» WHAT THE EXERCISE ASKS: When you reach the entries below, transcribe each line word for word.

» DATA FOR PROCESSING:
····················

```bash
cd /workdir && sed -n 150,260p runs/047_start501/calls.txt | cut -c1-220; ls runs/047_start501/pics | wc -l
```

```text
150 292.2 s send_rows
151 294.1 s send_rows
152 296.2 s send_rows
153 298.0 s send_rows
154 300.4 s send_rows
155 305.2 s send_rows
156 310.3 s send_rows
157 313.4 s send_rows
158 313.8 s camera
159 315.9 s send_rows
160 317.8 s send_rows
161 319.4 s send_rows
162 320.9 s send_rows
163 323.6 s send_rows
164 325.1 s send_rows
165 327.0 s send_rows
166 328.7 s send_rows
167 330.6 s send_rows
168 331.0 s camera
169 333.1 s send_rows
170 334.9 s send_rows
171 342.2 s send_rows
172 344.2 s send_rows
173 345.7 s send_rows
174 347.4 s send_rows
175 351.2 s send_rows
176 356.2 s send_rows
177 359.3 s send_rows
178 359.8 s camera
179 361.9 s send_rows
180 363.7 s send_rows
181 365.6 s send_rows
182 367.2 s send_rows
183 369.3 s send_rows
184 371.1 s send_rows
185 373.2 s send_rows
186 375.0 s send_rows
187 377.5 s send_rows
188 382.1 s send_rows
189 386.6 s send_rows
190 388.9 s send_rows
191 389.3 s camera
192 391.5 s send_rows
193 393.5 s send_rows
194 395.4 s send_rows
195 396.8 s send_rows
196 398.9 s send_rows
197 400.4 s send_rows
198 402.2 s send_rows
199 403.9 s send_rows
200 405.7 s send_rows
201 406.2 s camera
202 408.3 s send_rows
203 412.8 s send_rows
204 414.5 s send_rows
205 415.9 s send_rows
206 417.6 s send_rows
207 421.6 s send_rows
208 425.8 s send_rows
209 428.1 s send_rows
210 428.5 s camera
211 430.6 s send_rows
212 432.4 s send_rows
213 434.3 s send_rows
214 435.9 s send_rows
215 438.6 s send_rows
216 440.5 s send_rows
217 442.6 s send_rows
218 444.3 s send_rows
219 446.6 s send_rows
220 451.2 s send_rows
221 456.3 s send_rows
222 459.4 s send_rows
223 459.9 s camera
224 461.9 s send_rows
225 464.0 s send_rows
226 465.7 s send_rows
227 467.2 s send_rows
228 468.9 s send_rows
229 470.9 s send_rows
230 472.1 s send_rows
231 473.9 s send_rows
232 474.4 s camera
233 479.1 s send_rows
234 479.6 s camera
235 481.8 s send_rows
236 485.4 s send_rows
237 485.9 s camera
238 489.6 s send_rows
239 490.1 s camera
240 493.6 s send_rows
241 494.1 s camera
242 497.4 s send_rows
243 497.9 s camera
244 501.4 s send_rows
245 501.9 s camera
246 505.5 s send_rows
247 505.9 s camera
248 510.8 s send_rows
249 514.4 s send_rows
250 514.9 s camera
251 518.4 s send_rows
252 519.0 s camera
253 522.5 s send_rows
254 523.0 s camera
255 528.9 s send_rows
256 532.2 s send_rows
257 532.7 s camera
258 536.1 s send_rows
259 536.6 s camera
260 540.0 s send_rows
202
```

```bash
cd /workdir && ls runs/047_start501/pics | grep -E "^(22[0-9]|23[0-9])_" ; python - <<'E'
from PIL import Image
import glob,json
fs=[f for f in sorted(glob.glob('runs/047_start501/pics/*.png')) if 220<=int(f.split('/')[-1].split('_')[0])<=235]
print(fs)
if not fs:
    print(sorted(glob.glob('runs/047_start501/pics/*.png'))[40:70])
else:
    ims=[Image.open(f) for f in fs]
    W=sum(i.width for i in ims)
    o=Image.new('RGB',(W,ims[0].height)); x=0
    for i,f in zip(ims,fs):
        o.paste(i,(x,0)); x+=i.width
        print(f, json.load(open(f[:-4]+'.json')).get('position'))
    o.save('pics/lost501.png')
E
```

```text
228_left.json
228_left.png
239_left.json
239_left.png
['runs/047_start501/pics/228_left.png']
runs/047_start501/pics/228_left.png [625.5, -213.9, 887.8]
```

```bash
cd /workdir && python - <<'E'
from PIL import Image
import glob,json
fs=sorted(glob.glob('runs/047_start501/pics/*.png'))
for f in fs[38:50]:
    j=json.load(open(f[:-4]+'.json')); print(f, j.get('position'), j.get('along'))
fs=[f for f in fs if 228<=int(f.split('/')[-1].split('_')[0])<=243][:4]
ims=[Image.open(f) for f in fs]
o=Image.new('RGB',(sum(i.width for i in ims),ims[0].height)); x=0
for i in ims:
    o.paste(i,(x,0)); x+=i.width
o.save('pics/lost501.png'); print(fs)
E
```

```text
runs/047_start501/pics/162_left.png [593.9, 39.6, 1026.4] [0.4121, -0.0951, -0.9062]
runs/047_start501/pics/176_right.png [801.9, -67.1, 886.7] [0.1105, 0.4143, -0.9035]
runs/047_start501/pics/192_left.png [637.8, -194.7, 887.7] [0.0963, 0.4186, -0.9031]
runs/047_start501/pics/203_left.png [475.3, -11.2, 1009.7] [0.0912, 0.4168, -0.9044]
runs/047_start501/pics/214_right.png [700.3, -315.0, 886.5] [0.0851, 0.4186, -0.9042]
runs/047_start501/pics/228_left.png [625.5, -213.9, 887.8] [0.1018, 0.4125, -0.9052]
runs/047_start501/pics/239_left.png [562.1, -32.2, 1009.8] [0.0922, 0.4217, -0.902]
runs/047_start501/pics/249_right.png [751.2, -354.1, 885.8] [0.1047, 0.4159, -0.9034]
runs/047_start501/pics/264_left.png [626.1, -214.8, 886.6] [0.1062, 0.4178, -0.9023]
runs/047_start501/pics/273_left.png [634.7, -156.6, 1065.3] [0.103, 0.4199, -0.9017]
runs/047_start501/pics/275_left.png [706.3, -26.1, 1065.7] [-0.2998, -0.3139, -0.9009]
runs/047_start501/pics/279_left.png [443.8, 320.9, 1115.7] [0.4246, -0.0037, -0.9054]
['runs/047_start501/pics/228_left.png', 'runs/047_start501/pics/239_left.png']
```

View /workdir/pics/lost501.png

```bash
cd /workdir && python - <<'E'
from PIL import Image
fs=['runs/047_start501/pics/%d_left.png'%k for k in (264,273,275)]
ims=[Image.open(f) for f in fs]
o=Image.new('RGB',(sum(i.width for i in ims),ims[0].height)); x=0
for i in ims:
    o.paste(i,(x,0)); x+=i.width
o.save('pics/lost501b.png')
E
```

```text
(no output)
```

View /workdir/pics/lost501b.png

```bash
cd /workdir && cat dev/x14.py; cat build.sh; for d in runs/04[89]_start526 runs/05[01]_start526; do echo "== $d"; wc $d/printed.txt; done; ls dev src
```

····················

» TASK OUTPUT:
```bash
cd /workdir && sed -n 150,260p runs/047_start501/calls.txt | cut -c1-220; ls runs/047_start501/pics | wc -l
```

```text
150 292.2 s send_rows
151 294.1 s send_rows
152 296.2 s send_rows
153 298.0 s send_rows
154 300.4 s send_rows
155 305.2 s send_rows
156 310.3 s send_rows
157 313.4 s send_rows
158 313.8 s camera
159 315.9 s send_rows
160 317.8 s send_rows
161 319.4 s send_rows
162 320.9 s send_rows
163 323.6 s send_rows
164 325.1 s send_rows
165 327.0 s send_rows
166 328.7 s send_rows
167 330.6 s send_rows
168 331.0 s camera
169 333.1 s send_rows
170 334.9 s send_rows
171 342.2 s send_rows
172 344.2 s send_rows
173 345.7 s send_rows
174 347.4 s send_rows
175 351.2 s send_rows
176 356.2 s send_rows
177 359.3 s send_rows
178 359.8 s camera
179 361.9 s send_rows
180 363.7 s send_rows
181 365.6 s send_rows
182 367.2 s send_rows
183 369.3 s send_rows
184 371.1 s send_rows
185 373.2 s send_rows
186 375.0 s send_rows
187 377.5 s send_rows
188 382.1 s send_rows
189 386.6 s send_rows
190 388.9 s send_rows
191 389.3 s camera
192 391.5 s send_rows
193 393.5 s send_rows
194 395.4 s send_rows
195 396.8 s send_rows
196 398.9 s send_rows
197 400.4 s send_rows
198 402.2 s send_rows
199 403.9 s send_rows
200 405.7 s send_rows
201 406.2 s camera
202 408.3 s send_rows
203 412.8 s send_rows
204 414.5 s send_rows
205 415.9 s send_rows
206 417.6 s send_rows
207 421.6 s send_rows
208 425.8 s send_rows
209 428.1 s send_rows
210 428.5 s camera
211 430.6 s send_rows
212 432.4 s send_rows
213 434.3 s send_rows
214 435.9 s send_rows
215 438.6 s send_rows
216 440.5 s send_rows
217 442.6 s send_rows
218 444.3 s send_rows
219 446.6 s send_rows
220 451.2 s send_rows
221 456.3 s send_rows
222 459.4 s send_rows
223 459.9 s camera
224 461.9 s send_rows
225 464.0 s send_rows
226 465.7 s send_rows
227 467.2 s send_rows
228 468.9 s send_rows
229 470.9 s send_rows
230 472.1 s send_rows
231 473.9 s send_rows
232 474.4 s camera
233 479.1 s send_rows
234 479.6 s camera
235 481.8 s send_rows
236 485.4 s send_rows
237 485.9 s camera
238 489.6 s send_rows
239 490.1 s camera
240 493.6 s send_rows
241 494.1 s camera
242 497.4 s send_rows
243 497.9 s camera
244 501.4 s send_rows
245 501.9 s camera
246 505.5 s send_rows
247 505.9 s camera
248 510.8 s send_rows
249 514.4 s send_rows
250 514.9 s camera
251 518.4 s send_rows
252 519.0 s camera
253 522.5 s send_rows
254 523.0 s camera
255 528.9 s send_rows
256 532.2 s send_rows
257 532.7 s camera
258 536.1 s send_rows
259 536.6 s camera
260 540.0 s send_rows
202
```

```bash
cd /workdir && ls runs/047_start501/pics | grep -E "^(22[0-9]|23[0-9])_" ; python - <<'E'
from PIL import Image
import glob,json
fs=[f for f in sorted(glob.glob('runs/047_start501/pics/*.png')) if 220<=int(f.split('/')[-1].split('_')[0])<=235]
print(fs)
if not fs:
    print(sorted(glob.glob('runs/047_start501/pics/*.png'))[40:70])
else:
    ims=[Image.open(f) for f in fs]
    W=sum(i.width for i in ims)
    o=Image.new('RGB',(W,ims[0].height)); x=0
    for i,f in zip(ims,fs):
        o.paste(i,(x,0)); x+=i.width
        print(f, json.load(open(f[:-4]+'.json')).get('position'))
    o.save('pics/lost501.png')
E
```

```text
228_left.json
228_left.png
239_left.json
239_left.png
['runs/047_start501/pics/228_left.png']
runs/047_start501/pics/228_left.png [625.5, -213.9, 887.8]
```

```bash
cd /workdir && python - <<'E'
from PIL import Image
import glob,json
fs=sorted(glob.glob('runs/047_start501/pics/*.png'))
for f in fs[38:50]:
    j=json.load(open(f[:-4]+'.json')); print(f, j.get('position'), j.get('along'))
fs=[f for f in fs if 228<=int(f.split('/')[-1].split('_')[0])<=243][:4]
ims=[Image.open(f) for f in fs]
o=Image.new('RGB',(sum(i.width for i in ims),ims[0].height)); x=0
for i in ims:
    o.paste(i,(x,0)); x+=i.width
o.save('pics/lost501.png'); print(fs)
E
```

```text
runs/047_start501/pics/162_left.png [593.9, 39.6, 1026.4] [0.4121, -0.0951, -0.9062]
runs/047_start501/pics/176_right.png [801.9, -67.1, 886.7] [0.1105, 0.4143, -0.9035]
runs/047_start501/pics/192_left.png [637.8, -194.7, 887.7] [0.0963, 0.4186, -0.9031]
runs/047_start501/pics/203_left.png [475.3, -11.2, 1009.7] [0.0912, 0.4168, -0.9044]
runs/047_start501/pics/214_right.png [700.3, -315.0, 886.5] [0.0851, 0.4186, -0.9042]
runs/047_start501/pics/228_left.png [625.5, -213.9, 887.8] [0.1018, 0.4125, -0.9052]
runs/047_start501/pics/239_left.png [562.1, -32.2, 1009.8] [0.0922, 0.4217, -0.902]
runs/047_start501/pics/249_right.png [751.2, -354.1, 885.8] [0.1047, 0.4159, -0.9034]
runs/047_start501/pics/264_left.png [626.1, -214.8, 886.6] [0.1062, 0.4178, -0.9023]
runs/047_start501/pics/273_left.png [634.7, -156.6, 1065.3] [0.103, 0.4199, -0.9017]
runs/047_start501/pics/275_left.png [706.3, -26.1, 1065.7] [-0.2998, -0.3139, -0.9009]
runs/047_start501/pics/279_left.png [443.8, 320.9, 1115.7] [0.4246, -0.0037, -0.9054]
['runs/047_start501/pics/228_left.png', 'runs/047_start501/pics/239_left.png']
```

View /workdir/pics/lost501.png

```bash
cd /workdir && python - <<'E'
from PIL import Image
fs=['runs/047_start501/pics/%d_left.png'%k for k in (264,273,275)]
ims=[Image.open(f) for f in fs]
o=Image.new('RGB',(sum(i.width for i in ims),ims[0].height)); x=0
for i in ims:
    o.paste(i,(x,0)); x+=i.width
o.save('pics/lost501b.png')
E
```

```text
(no output)
```

View /workdir/pics/lost501b.png

```bash
cd /workdir && cat dev/x14.py; cat build.sh; for d in runs/04[89]_start526 runs/05[01]_start526; do echo "== $d"; wc $d/printed.txt; done; ls dev src
```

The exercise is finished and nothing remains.